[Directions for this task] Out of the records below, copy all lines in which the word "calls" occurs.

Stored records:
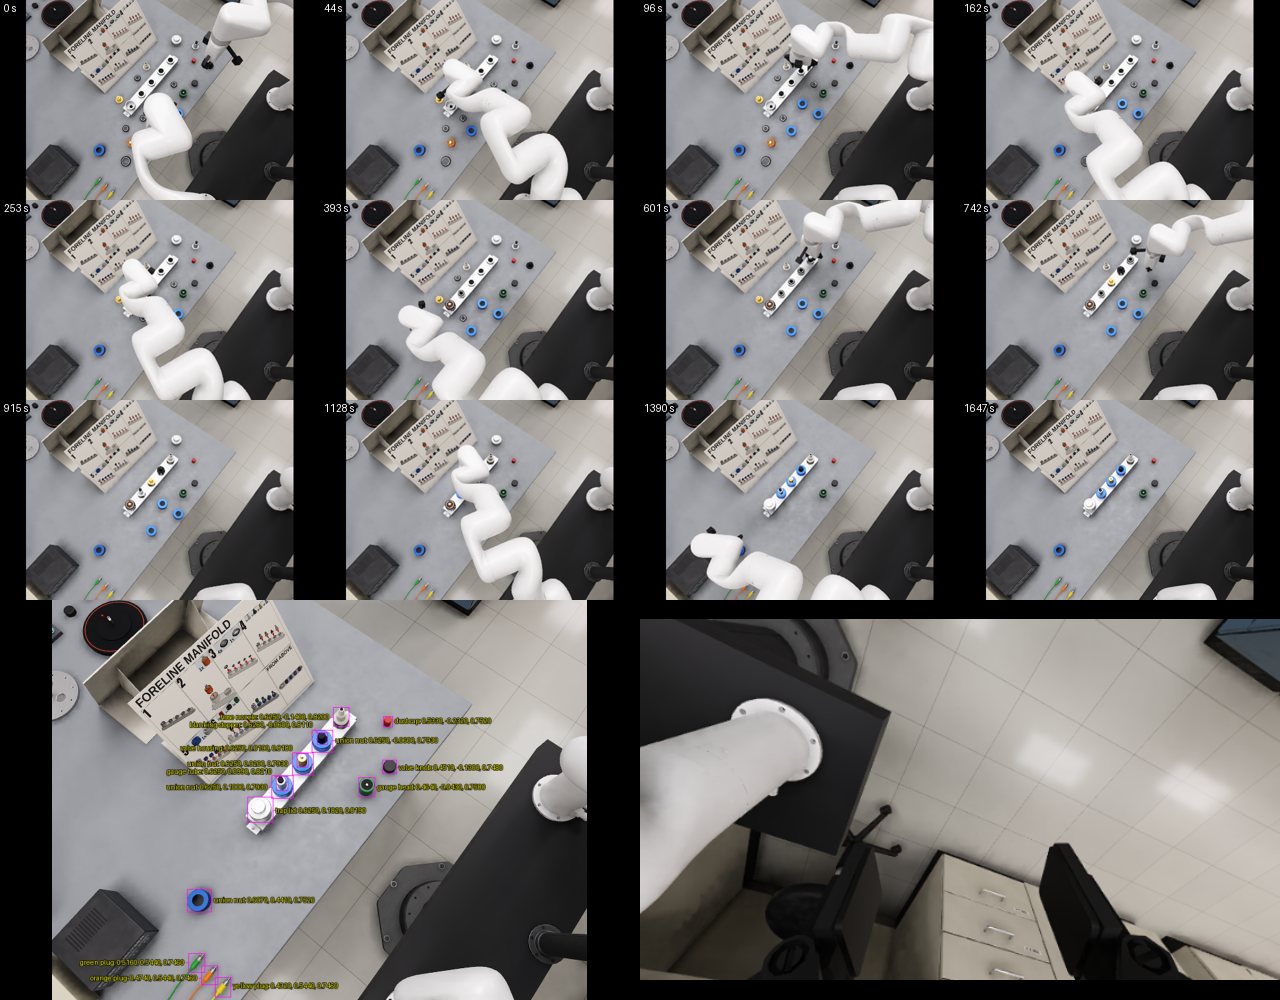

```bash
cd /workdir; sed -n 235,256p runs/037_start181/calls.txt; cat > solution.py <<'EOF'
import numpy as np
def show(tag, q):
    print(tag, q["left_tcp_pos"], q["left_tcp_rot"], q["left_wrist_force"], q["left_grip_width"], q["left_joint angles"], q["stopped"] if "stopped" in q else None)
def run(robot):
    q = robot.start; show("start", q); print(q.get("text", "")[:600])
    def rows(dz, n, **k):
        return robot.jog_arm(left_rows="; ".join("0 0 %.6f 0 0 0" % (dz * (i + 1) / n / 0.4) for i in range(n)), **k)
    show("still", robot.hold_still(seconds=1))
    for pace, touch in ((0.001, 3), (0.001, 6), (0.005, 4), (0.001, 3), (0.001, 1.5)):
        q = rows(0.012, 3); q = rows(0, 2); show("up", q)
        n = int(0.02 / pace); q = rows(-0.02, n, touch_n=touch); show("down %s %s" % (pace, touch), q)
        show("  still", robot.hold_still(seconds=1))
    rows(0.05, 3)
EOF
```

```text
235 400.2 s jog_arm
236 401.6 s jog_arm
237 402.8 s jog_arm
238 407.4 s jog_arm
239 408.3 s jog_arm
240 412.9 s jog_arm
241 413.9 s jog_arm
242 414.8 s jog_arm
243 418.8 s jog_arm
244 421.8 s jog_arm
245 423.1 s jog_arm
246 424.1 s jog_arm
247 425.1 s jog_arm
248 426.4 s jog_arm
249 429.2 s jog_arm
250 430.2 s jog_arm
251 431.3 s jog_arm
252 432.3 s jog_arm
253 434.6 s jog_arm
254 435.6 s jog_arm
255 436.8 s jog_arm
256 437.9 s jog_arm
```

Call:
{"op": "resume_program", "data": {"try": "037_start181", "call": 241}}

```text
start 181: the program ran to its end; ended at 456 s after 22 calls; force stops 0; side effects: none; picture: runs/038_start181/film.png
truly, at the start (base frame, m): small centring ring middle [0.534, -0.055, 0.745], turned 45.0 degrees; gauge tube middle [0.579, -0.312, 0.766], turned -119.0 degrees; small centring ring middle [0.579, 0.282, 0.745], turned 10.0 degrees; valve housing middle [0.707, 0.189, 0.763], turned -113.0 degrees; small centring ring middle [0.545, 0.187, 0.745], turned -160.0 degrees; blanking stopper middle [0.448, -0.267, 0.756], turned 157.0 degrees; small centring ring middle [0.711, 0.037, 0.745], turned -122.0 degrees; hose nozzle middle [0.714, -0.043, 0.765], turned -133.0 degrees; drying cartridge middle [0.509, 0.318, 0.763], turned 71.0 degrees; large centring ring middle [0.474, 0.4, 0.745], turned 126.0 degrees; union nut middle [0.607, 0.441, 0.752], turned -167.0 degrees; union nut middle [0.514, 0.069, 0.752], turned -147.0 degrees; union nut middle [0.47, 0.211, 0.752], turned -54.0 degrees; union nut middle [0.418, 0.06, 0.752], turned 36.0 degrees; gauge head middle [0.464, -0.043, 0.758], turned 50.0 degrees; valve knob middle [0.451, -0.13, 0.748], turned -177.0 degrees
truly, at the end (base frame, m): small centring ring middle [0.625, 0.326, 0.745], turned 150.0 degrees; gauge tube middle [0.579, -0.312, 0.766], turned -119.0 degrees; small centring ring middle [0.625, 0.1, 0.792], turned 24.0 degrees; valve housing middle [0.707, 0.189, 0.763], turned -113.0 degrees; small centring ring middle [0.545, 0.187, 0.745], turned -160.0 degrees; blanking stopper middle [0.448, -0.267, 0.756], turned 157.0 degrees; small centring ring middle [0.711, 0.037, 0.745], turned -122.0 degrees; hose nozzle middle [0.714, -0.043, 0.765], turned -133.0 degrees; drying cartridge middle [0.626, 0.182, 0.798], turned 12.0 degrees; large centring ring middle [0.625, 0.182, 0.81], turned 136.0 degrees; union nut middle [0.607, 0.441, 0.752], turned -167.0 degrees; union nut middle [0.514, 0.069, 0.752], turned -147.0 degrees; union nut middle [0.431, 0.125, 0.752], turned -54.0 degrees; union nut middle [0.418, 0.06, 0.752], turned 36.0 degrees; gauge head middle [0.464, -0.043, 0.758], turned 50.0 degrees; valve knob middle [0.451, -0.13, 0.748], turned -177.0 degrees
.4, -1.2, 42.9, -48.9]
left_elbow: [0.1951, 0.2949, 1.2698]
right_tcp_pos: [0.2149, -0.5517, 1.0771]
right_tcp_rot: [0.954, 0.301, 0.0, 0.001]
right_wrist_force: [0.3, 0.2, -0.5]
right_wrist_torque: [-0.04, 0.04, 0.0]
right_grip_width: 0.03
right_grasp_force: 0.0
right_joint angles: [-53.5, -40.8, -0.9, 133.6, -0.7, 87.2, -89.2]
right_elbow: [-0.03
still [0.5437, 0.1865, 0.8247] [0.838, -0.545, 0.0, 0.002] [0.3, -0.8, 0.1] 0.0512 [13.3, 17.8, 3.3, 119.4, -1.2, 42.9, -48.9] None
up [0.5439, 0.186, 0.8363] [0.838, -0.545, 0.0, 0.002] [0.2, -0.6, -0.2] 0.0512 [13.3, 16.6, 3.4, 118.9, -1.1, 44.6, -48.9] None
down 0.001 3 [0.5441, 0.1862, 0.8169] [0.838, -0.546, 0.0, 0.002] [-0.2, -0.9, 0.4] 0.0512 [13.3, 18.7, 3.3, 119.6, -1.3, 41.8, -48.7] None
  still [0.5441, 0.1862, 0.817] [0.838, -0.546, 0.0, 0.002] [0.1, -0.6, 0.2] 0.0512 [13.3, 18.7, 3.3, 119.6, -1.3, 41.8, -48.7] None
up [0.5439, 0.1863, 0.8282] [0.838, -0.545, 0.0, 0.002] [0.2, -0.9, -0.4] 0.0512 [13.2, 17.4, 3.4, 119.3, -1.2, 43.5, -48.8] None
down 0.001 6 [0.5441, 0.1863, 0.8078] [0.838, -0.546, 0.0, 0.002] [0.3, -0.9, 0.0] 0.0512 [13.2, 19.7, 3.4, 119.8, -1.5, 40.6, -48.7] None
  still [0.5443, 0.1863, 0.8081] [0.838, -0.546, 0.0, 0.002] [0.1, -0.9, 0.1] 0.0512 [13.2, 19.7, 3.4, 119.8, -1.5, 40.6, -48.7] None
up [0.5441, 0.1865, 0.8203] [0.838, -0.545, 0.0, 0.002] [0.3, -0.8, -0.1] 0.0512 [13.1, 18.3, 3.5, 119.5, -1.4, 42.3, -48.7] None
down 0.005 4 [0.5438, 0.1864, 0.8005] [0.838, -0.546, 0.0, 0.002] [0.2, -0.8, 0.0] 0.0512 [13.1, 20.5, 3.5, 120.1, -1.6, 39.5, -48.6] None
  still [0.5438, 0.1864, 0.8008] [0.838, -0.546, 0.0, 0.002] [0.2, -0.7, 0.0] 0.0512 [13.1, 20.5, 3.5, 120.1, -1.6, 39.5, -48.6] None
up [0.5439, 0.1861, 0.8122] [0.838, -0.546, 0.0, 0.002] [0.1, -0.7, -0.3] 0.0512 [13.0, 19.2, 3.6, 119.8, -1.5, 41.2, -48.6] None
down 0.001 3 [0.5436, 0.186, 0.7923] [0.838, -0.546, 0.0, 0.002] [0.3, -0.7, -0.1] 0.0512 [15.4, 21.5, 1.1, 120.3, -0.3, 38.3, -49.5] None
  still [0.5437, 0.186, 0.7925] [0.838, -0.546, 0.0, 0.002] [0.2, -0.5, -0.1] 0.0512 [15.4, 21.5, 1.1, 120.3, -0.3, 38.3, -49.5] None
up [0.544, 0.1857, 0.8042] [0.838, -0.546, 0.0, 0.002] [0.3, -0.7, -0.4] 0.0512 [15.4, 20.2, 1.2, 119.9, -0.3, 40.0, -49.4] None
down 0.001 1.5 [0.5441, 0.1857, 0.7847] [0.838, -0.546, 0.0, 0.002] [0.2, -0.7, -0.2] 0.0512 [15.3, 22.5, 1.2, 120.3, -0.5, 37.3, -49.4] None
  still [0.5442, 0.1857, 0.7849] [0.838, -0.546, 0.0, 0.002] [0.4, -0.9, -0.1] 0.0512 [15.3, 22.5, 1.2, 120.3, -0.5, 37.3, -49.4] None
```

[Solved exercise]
cd /workdir; sed -n 235,256p runs/037_start181/calls.txt; cat > solution.py <<'EOF'
start 181: the program ran to its end; ended at 456 s after 22 calls; force stops 0; side effects: none; picture: runs/038_start181/film.png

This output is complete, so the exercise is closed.